Lo que estaba en juego entonces, y sigue estándolo hoy, es una pregunta filosófica fundamental, ¿es el trabajo humano una mercancía, sujeta a la ley de la oferta y la demanda, o es la expresión misma de la dignidad de la persona? La respuesta no es neutral. Define el tipo de sociedad que construimos.
El liberalismo clásico ofreció una respuesta elegante, el contrato de trabajo sería un acuerdo libre entre partes iguales. El trabajador ofrece su tiempo, el empleador su capital. Nadie obliga a nadie. La transacción es voluntaria, luego es justa. Esta narrativa tiene la seducción de lo simple, y el defecto de lo falso.
Quien llega a negociar con necesidad no negocia en condiciones de libertad real, la libertad contractual sin condiciones materiales no es libertad, es una ficción. Como advirtió Hegel, una voluntad abstracta, despojada de su contexto social, es una construcción jurídica vacía. El desarrollo del derecho laboral en el siglo XX, desde Weimar hasta los estados de bienestar, no hizo más que reconocer esa realidad.
La dignidad del trabajador no se negocia en una hoja de cálculo. Se reconoce, o se vulnera, en cada decisión laboral que tomamos como sociedad.
El derecho del trabajo no es un conjunto de restricciones al mercado. Es, en esencia, filosofía moral aplicada. El salario mínimo, la protección frente al despido arbitrario y el derecho a huelga responden a una convicción ética básica, que hay algo en la condición humana que no puede reducirse a un precio.
La Constitución de la Organización Internacional del Trabajo, en 1919, lo expresó con claridad, “el trabajo no es una mercancía”. No es una frase técnica. Es una declaración civilizatoria. Surgió tras la Primera Guerra Mundial, cuando la devastación evidenció que la explotación sin límites y la deshumanización productiva eran parte de una misma lógica, la subordinación de la vida humana a la eficiencia.

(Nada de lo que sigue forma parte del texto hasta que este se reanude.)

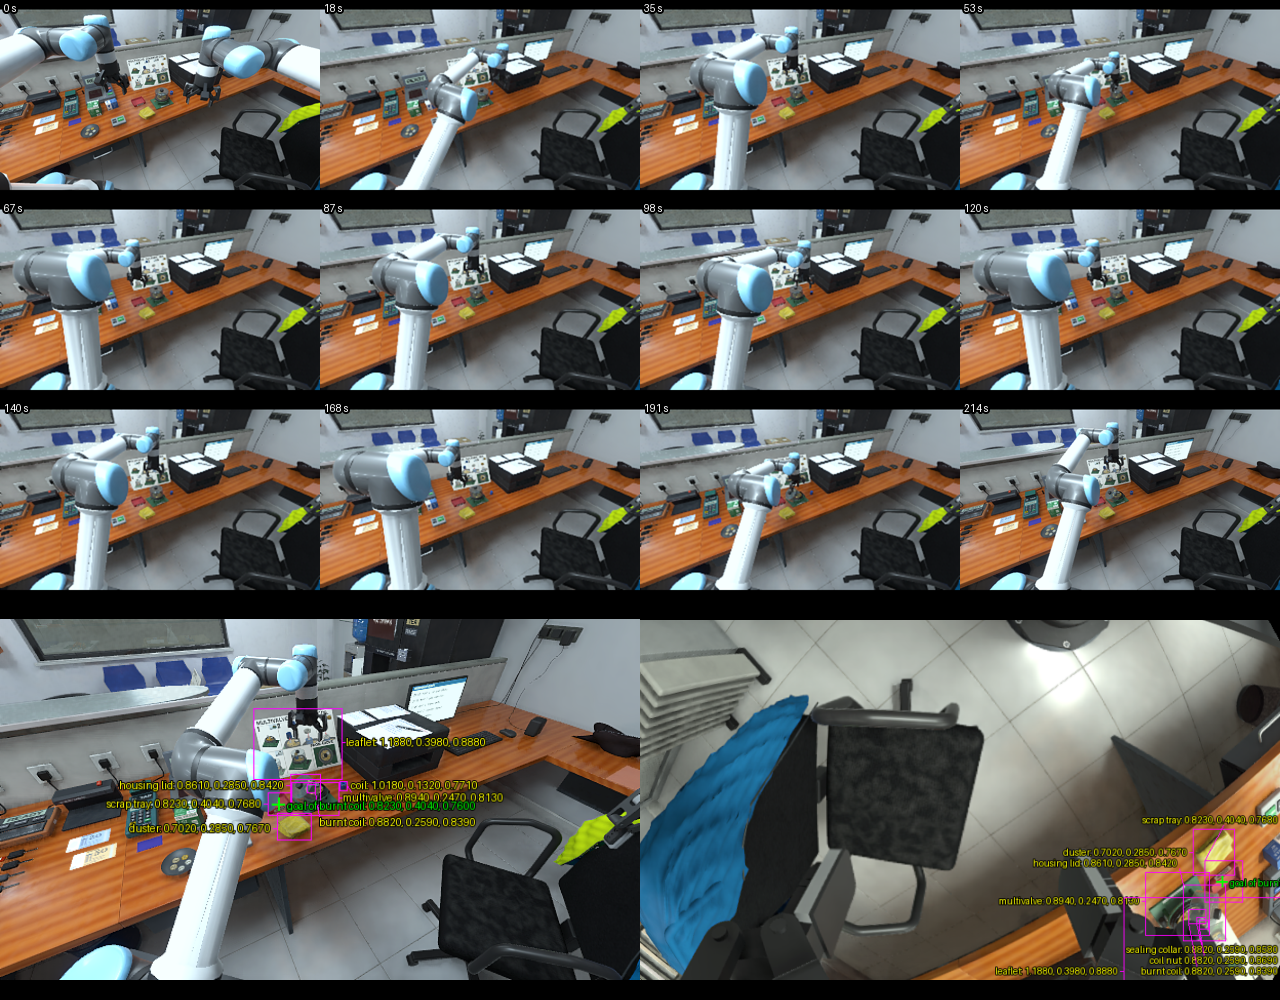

Hoy, esa tensión reaparece bajo nuevas formas, plataformas digitales, algoritmos, subcontratación difusa. La pregunta es urgente, ¿cómo protegemos la dignidad cuando la relación laboral está mediada por código? Ignorarla no la hace desaparecer.
Sería cómodo pensar que las conquistas laborales son permanentes. No lo son. Las ocho horas, las vacaciones, la seguridad social y la negociación colectiva son el resultado de equilibrios históricos que pueden cambiar. Lo vimos en los años noventa, lo vemos hoy en reformas que, bajo el lenguaje de la flexibilidad, debilitan protecciones fundamentales.
El 1° de mayo no es nostalgia. Es memoria y vigilancia. Los trabajadores de Chicago no lucharon por un pasado. Lucharon por un futuro aún inconcluso.
Un futuro en el que el trabajo sea expresión de la persona, y no simplemente su precio en el mercado.